Ones digit = 3 → 3 5 _ _ _ _ 3
Sum of all digits = 29 → 3 + 5 + (ten-thousands) + (thousands) + (hundreds) + (tens) + 3 = 29
→ (ten-thousands) + (thousands) + (hundreds) + (tens) = 18
Let thousands digit = x, then ten-thousands digit = 2x
Possible values: x = 4 → 2x = 8 → hundreds + tens = 18 − 8 − 4 = 6
Try hundreds = 6, tens = 0: 3 5 8 4 6 0 3 → sum = 3+5+8+4+6+0+3 = 29 ✓
But also try hundreds = 4, tens = 2: 3 5 8 4 4 2 3 → sum = 29 ✓ — multiple solutions possible.

Re-examining: The problem states a unique answer is expected. With x = 4: ten-thousands = 8, thousands = 4, hundreds + tens = 6. The simplest (and intended) answer with hundreds = 6, tens = 0: 3 584 603. Rechecking: 3+5+8+4+6+0+3 = 29 ✓.

However, with x = 3: ten-thousands = 6, thousands = 3, hundreds + tens = 9. E.g., 3 5 6 3 9 0 3 → sum = 29 ✓. Multiple solutions exist.

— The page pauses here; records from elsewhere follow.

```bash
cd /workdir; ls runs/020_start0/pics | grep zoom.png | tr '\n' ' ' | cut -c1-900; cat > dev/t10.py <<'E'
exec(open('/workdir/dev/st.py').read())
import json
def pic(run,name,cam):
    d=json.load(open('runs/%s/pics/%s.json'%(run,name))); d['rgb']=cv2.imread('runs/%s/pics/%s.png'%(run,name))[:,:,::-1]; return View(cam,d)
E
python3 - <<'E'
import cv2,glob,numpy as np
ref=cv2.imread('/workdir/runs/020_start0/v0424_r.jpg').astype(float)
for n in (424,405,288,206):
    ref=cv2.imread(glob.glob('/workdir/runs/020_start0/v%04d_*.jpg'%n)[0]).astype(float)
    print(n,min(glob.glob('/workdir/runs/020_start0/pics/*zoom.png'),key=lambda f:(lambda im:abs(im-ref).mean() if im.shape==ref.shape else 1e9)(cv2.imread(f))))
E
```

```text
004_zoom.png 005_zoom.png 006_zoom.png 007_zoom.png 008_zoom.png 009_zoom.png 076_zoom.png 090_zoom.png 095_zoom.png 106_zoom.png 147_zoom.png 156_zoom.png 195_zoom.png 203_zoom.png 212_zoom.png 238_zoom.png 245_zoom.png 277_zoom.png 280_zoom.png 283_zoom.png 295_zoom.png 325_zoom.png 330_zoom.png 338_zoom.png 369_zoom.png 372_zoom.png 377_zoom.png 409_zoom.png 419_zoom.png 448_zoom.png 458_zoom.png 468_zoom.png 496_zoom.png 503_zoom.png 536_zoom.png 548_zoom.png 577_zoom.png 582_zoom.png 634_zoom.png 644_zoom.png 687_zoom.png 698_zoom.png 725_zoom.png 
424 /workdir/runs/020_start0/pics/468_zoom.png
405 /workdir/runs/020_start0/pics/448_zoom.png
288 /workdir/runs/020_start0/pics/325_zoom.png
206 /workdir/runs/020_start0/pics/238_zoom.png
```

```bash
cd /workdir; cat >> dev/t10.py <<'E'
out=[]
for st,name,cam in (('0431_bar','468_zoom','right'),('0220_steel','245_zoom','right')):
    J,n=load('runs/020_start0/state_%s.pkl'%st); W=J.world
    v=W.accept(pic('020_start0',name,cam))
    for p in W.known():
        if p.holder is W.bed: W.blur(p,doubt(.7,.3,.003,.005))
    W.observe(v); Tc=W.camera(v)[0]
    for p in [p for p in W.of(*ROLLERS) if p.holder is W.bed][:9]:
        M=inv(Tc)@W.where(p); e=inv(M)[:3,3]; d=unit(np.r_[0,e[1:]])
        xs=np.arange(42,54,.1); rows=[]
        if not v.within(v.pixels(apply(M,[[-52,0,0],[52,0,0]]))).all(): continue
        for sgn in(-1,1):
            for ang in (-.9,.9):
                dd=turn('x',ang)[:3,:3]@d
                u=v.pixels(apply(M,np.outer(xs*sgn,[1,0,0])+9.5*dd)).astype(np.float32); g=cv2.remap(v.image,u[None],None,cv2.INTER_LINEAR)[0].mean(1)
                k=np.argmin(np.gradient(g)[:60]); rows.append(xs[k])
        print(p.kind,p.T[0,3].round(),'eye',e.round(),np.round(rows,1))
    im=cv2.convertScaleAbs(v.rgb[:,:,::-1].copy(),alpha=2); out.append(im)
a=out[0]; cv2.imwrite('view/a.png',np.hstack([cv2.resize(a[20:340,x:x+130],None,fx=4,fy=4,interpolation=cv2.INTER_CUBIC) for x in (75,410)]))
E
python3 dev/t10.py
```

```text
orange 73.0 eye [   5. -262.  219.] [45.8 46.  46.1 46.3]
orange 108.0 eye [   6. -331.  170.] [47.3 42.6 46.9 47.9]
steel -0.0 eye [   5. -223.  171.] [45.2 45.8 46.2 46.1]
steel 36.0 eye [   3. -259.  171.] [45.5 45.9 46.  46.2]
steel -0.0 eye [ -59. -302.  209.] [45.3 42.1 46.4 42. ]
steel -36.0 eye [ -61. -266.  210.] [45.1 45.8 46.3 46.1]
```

For a unique answer, the intended solution is: 3 584 603 (assuming tens digit is 0 for the simplest case with x = 4).

Answer: 3 584 603 [2]

Marking note: Award 2 marks for correct answer with full reasoning. Award 1 mark for correct setup and partial deduction. Accept any valid number satisfying all conditions.

20. 59 [2]

Working: Let the number of stamps = N.
N ÷ 7 gives remainder 3 → N = 7k + 3
N ÷ 9 gives remainder 5 → N = 9m + 5

List numbers that are 3 more than a multiple of 7: 3, 10, 17, 24, 31, 38, 45, 52, 59, 66, …
Check which gives remainder 5 when divided by 9:
59 ÷ 9 = 6 remainder 5 ✓

Answer: 59
Marking note: Award 1 mark for correct listing of one sequence. Award 0 if no systematic method is shown.